President Carter, in a two-hour meeting with U.N. Secretary General Kurt Waldheim, last night rejected a proposal that a U.N. commission investigate the regime of the deposed shah of Iran and reiterated American insistence that the United Nations impose economic sanctions against Iran.

Carter's position, which amounts to a demand that the United Nations make good on an earlier resolution calling for economic sanctions against Iran if the 50 American hostages were not freed by today, was relayed to reporters after the meeting by White House press secretary Judy Powell.

"The president reiterated the position of the United States that the United Nations begin without delay the process of implementing the United Nations Security Council resolution of Dec. 31," Powell said.

Powell also indicated that Carter had rejected a suggestion, voiced earlier yesterday by Waldheim during a television interview, that a special U.N. commission be created to investigate deposed Shah Mohammad Reza Pahlavi as part of a "package deal" aimed at obtaining the freedom of the hostages being held at the U.S. Embassy in Tehran.

"The president also made clear the previously oft-expressed position that international forums could be made available for the airing of Iranian grievances, but not before the release of the hostages," he said. " . . . That is the single issue.All other concerns are not relevant."
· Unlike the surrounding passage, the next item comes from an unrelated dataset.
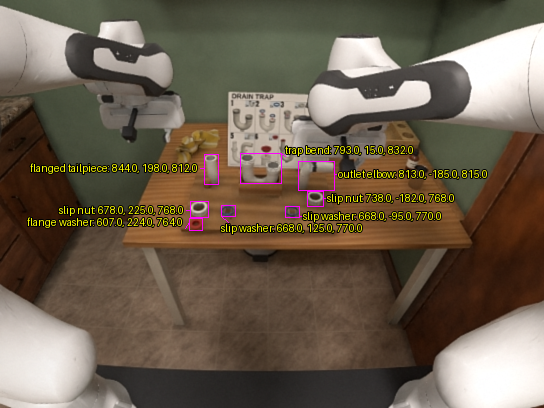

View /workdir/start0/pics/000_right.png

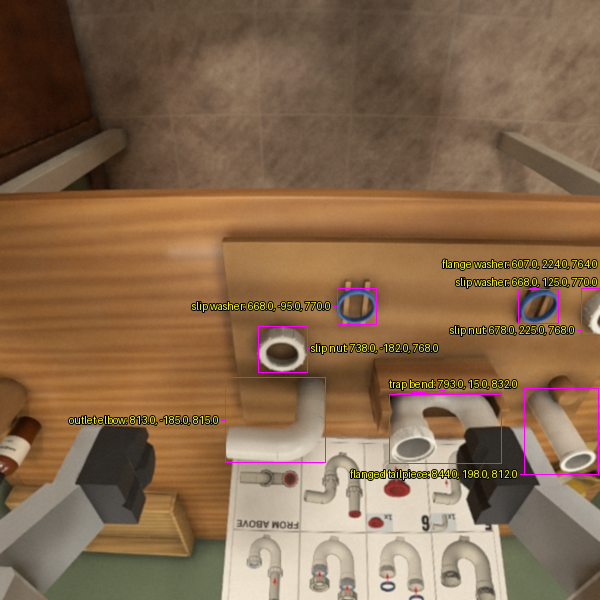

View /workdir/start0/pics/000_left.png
Although today was the deadline set in the Dec. 31 resolution for release of the hostages, officials said last night they do not expect a resolution that would implement economic sanctions against Iran to be introduced in the U.N. Security Council until later this week.

Moreover, although Carter last night insisted on the imposition of sanctions, there remains considerable doubt over how tough a sanctions measure -- or whether any measure at all -- can be pushed through the Security Council.

Waldheim, who returned to New York Friday after a three-day visit to Iran, flew to Washington yesterday afternoon to report to Carter on his mission. He met in the Oval Office of the White House with the president, Secretary of State Cyrus R. Vance, national security affairs adviser Zbigniew Brzezinski and Donald McHenry, U.S. ambassador to the United Nations.

The Dec. 31 resolution on sanctions also called on Waldheim to travel to Iran in an attempt to obtain the release of the hostages who have been held by militant Iranians in the embassy since Nov. 4. The militants, with the backing of Iran's revolutionary leader, Ayatollah Ruhollah Khomeini, are demanding that the deposed shah be returned to Iran to stand trial for his "crimes" against the Iranian people before the hostages are released.

The resolution called for the imposition of economic sanctions against Iran if Waldheim's mission should fail, which it did, but did not specify what those sanctions would be.

The resolution was adopted by an 11-to-0 Security Council vote, with the Soviet Union among those abstaining.

Among the questions that cloud the future of a new resolution imposing sanctions is the possibility of a Soviet veto, particularly in light of deteriorating Soviet - American relations brought on by the Soviet invasion of Afghanistan.

The possibility of a special U.N. commission to investigate the shah as part of an arrangement to free the hostages was raised earlier yesterday by Waldheim on the television program "Issues and Answers" (ABC, WJLA).

"There are two aspects," he said. "We want the hostages -- not only the Americans, the international community wants the hostages. The Iranians want the shah and want an inquiry into the violations of human rights by the previous regime. So we have to work out some sort of package deal which makes it possible that we get the hostages, but we also have to accept something which satisfies the Iranians."

Waldheim said he discussed the idea of a U.N. commission with Iranian Foreign Minister Sadegh Ghotbzadeh, and Iran's Revolutionary Council and that all agreed it "would be a possibility." Although earlier in the interview Waldheim described the militant students who hold the hostages as out of the control of Ghotbzadeh, the Revolutionary Council and possibly even Khomeini, he said the suggestion "will hopefully have the approval of the students."

Waldheim will report to the Security Council today on his mission to Iran, and yesterday, before meeting with Carter, said that he would raise the U.N. commission as a "possibility" but not a recommendation.

In the interview, Waldheim also voiced skepticism that the imposition of economic sanctions on Iran will have any effect on that country's leaders.

"Quite frankly, I am doubtful whether it will solve the problem," he said. "I raised the matter with Iranians . . . And they say: 'We couldn't care less. It wouldn't do harm to us.'"

Waldheim refused to say whether he was allowed to see U.S. Charge d'Affaires Bruce Laingen, who is being held at Iran's foreign ministry. The militants at the embassy have demanded that Laingen be turned over to them for questioning.

The U.N. secretary general was not allowed to see the embassy hostages, and yesterday he provided a gloomy assessment of the chances of winning their release soon, saying this may take weeks or even months.

He said the hostages are not in "immediate danger," but that they would be endangered if the U.S. resorted to military action.